Jan 16, 2019  •  Post A Comment

“NBCU’s streaming plans will be somewhat different from those brandished by many of its competitors,” write Brian Steinberg and Cynthia Littleton in Variety. “The offering will be free to NBCU pay-cable subscribers in the U.S. and will be supported by advertising. Plans call for the streaming service to be made available to subscribers of both Comcast, NBCU’s parent company, and Sky, the European satellite broadcaster that Comcast acquired control of last year.”

Steinberg and Littleton continue, “NBCU intends to use its coming broadcast of the 2020 Olympic Games in Tokyo ‘to put a lot of afterburners on this service,’ says [NBCU CEO Steve] Burke, who believes ‘consumers are going to get used to having multiple services, and they’ll pick three or four services and bundle themselves.’ NBCU wants to achieve scale quickly, he adds: ‘We want to build a platform that has lots and lots of people using it, so we can start to make money with advertising.’”

The story adds, “Burke thinks the ad-supported model, rather than one that’s subscription based, will make the streaming outlet more accessible and give the company a fighting chance against established players. ‘When we analyzed it, Netflix has so much product and so much of a head start that to come out with an SVOD product, it’s tough to imagine getting to success quickly.

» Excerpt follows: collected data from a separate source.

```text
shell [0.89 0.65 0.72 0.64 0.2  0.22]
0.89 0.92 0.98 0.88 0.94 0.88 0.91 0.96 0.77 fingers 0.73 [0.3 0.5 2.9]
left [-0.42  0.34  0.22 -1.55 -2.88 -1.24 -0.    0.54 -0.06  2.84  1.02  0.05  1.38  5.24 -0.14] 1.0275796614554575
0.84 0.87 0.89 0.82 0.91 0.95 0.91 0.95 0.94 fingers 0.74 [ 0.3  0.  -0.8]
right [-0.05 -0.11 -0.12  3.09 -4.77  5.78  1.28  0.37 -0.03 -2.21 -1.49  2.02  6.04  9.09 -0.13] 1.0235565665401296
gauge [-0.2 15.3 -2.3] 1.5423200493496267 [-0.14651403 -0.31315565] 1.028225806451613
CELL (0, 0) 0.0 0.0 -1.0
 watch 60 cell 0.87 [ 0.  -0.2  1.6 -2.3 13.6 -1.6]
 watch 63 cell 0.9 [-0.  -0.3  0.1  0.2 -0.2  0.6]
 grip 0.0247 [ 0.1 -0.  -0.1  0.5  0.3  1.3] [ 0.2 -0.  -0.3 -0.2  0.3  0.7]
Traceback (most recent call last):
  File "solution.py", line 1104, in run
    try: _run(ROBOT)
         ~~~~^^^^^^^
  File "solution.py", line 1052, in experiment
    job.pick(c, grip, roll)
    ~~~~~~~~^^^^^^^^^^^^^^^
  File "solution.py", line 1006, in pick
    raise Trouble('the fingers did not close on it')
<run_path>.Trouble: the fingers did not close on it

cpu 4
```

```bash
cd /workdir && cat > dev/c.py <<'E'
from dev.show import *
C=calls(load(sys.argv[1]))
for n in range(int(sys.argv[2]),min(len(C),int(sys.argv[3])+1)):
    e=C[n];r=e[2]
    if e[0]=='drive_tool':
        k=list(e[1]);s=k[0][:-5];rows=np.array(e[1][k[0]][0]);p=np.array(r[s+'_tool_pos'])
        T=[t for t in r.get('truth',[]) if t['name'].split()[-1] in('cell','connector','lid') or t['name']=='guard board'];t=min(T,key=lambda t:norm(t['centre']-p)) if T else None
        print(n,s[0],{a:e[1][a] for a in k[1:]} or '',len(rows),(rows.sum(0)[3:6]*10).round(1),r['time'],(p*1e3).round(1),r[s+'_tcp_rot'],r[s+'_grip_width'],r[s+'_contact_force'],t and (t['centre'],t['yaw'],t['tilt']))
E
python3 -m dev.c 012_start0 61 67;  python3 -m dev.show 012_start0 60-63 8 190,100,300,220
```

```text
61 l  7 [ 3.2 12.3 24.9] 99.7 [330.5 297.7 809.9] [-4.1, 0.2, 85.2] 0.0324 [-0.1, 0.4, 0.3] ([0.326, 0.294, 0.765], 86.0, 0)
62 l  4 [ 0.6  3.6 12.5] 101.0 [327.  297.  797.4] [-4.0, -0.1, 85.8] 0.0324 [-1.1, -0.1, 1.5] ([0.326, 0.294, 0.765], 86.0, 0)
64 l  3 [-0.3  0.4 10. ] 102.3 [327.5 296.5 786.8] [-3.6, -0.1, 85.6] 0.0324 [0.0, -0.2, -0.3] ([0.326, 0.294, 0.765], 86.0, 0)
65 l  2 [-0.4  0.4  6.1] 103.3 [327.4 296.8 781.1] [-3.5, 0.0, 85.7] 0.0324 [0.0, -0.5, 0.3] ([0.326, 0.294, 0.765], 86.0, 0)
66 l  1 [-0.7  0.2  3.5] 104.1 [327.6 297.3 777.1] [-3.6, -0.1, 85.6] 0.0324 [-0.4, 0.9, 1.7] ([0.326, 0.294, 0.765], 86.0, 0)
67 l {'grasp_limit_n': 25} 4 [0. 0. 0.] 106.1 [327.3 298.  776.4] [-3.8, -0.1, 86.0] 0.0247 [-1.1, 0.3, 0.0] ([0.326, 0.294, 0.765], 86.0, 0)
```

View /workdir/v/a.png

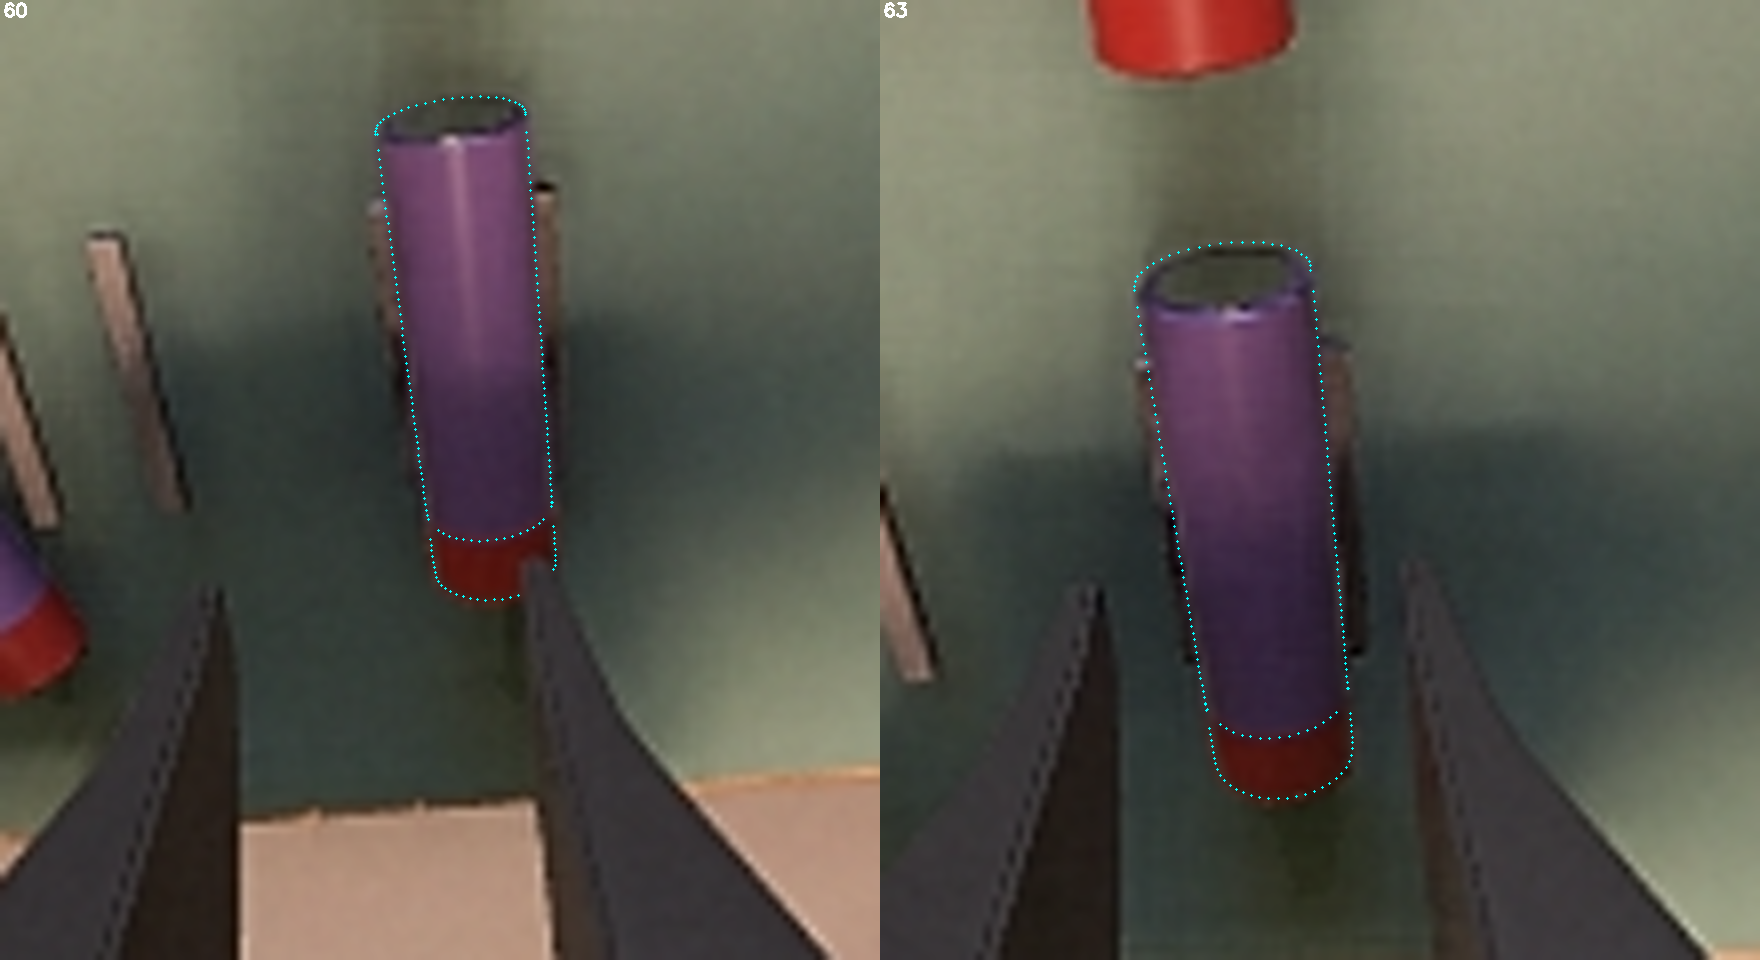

It’s much more likely that we’d have years and years of banging our heads against the wall,’ says the NBCU chief. ‘We kept looking at how do you do this without losing billions and billions of dollars.’”

To read the full Variety story, please click here.

One Comment

  1. If NBC pulls its content to support its new service and Disney pulls its Fox content for it’s new service, what does HULU have to drive membership besides The Handmaid’s Tale? It doesn’t have the resources to create content like Amazon and Netflix.